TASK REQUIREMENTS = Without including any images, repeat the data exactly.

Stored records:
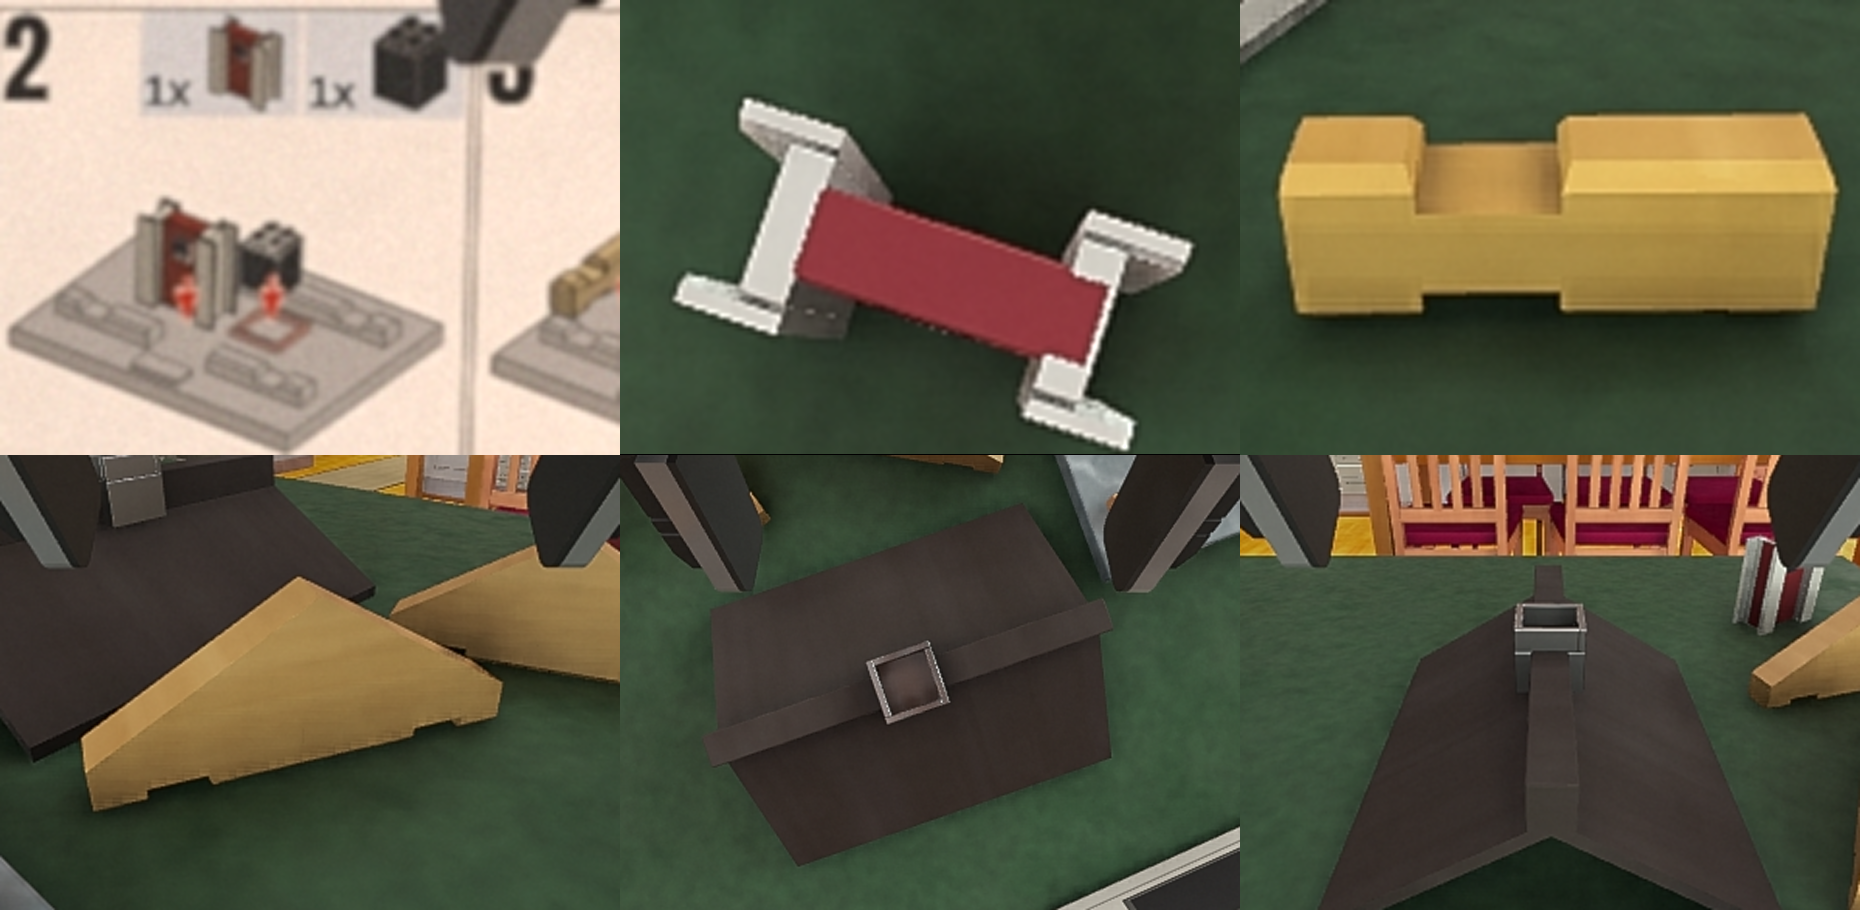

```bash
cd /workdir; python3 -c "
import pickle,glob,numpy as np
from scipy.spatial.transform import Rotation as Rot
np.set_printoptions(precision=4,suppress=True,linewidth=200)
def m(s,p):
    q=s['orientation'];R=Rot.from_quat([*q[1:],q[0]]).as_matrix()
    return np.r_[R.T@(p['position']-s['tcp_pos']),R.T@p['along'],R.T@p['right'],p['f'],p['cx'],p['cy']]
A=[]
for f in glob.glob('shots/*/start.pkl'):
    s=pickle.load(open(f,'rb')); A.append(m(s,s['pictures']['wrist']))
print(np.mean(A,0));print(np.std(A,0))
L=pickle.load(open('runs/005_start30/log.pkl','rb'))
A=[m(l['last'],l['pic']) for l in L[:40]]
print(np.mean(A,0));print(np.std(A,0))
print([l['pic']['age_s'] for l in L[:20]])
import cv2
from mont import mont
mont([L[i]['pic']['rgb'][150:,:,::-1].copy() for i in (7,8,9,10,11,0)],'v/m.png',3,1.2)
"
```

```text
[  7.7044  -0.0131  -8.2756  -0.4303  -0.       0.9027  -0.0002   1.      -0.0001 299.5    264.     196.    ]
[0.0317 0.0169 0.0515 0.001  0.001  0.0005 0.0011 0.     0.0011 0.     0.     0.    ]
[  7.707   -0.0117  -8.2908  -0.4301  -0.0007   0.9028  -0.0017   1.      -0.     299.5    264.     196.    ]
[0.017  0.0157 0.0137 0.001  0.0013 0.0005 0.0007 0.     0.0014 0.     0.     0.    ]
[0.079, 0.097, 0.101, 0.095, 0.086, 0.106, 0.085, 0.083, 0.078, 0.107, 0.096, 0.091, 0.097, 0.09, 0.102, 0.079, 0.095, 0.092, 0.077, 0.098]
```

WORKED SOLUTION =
```bash
cd /workdir; python3 -c "
import pickle,glob,numpy as np
from scipy.spatial.transform import Rotation as Rot
np.set_printoptions(precision=4,suppress=True,linewidth=200)
def m(s,p):
    q=s['orientation'];R=Rot.from_quat([*q[1:],q[0]]).as_matrix()
    return np.r_[R.T@(p['position']-s['tcp_pos']),R.T@p['along'],R.T@p['right'],p['f'],p['cx'],p['cy']]
A=[]
for f in glob.glob('shots/*/start.pkl'):
    s=pickle.load(open(f,'rb')); A.append(m(s,s['pictures']['wrist']))
print(np.mean(A,0));print(np.std(A,0))
L=pickle.load(open('runs/005_start30/log.pkl','rb'))
A=[m(l['last'],l['pic']) for l in L[:40]]
print(np.mean(A,0));print(np.std(A,0))
print([l['pic']['age_s'] for l in L[:20]])
import cv2
from mont import mont
mont([L[i]['pic']['rgb'][150:,:,::-1].copy() for i in (7,8,9,10,11,0)],'v/m.png',3,1.2)
"
```

```text
[  7.7044  -0.0131  -8.2756  -0.4303  -0.       0.9027  -0.0002   1.      -0.0001 299.5    264.     196.    ]
[0.0317 0.0169 0.0515 0.001  0.001  0.0005 0.0011 0.     0.0011 0.     0.     0.    ]
[  7.707   -0.0117  -8.2908  -0.4301  -0.0007   0.9028  -0.0017   1.      -0.     299.5    264.     196.    ]
[0.017  0.0157 0.0137 0.001  0.0013 0.0005 0.0007 0.     0.0014 0.     0.     0.    ]
[0.079, 0.097, 0.101, 0.095, 0.086, 0.106, 0.085, 0.083, 0.078, 0.107, 0.096, 0.091, 0.097, 0.09, 0.102, 0.079, 0.095, 0.092, 0.077, 0.098]
```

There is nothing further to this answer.